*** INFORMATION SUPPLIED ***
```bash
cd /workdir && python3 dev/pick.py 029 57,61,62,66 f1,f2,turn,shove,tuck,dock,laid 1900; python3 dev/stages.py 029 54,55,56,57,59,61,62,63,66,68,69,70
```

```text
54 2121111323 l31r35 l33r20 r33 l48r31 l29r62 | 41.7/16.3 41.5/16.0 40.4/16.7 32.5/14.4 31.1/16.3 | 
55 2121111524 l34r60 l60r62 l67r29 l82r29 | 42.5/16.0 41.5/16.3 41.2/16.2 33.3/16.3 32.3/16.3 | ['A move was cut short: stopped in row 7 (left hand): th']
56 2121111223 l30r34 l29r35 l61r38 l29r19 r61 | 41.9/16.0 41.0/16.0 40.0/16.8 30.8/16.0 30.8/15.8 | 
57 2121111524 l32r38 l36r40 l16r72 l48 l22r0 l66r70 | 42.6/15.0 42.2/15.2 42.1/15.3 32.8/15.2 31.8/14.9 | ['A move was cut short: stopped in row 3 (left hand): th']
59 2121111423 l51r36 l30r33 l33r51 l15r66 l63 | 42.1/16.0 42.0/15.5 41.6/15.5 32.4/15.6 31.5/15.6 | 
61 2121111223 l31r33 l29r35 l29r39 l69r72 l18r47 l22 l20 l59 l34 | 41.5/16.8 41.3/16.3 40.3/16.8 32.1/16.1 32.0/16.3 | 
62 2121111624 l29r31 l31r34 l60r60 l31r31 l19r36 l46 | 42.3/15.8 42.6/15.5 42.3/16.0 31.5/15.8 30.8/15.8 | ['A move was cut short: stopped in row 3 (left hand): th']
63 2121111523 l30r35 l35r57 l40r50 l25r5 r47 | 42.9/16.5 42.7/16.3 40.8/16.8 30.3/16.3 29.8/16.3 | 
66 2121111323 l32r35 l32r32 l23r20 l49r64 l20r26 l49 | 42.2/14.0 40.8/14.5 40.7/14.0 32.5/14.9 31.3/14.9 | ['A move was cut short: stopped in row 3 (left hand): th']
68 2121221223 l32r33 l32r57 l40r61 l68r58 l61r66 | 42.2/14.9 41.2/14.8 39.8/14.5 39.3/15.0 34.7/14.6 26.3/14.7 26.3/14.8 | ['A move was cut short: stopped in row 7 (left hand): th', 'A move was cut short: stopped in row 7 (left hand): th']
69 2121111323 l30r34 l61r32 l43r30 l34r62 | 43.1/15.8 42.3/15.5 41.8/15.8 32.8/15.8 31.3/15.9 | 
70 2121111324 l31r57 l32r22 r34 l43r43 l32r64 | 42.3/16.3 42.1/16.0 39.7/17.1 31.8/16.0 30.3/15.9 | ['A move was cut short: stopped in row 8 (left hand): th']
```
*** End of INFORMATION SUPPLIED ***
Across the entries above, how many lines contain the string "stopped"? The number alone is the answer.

6